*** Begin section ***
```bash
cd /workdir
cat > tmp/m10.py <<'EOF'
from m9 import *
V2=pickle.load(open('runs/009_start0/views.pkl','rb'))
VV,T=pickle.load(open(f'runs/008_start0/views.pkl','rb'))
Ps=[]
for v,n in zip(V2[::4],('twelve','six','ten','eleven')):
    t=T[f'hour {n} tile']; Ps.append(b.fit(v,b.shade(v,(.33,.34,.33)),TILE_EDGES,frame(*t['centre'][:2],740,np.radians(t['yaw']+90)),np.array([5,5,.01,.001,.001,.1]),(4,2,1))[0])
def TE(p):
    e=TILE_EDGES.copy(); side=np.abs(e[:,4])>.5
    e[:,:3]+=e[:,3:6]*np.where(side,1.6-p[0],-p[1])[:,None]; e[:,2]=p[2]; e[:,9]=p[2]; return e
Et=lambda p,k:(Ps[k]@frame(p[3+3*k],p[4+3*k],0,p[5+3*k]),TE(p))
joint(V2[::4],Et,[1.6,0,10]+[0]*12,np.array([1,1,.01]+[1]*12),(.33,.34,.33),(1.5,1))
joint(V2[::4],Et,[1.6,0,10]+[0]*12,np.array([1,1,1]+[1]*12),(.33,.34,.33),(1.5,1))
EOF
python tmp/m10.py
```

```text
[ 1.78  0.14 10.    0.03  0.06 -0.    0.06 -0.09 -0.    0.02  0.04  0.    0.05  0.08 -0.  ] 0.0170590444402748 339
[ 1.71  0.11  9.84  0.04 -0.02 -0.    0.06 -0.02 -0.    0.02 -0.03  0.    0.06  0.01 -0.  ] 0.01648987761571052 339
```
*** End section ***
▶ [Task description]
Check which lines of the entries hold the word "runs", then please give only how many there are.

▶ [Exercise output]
2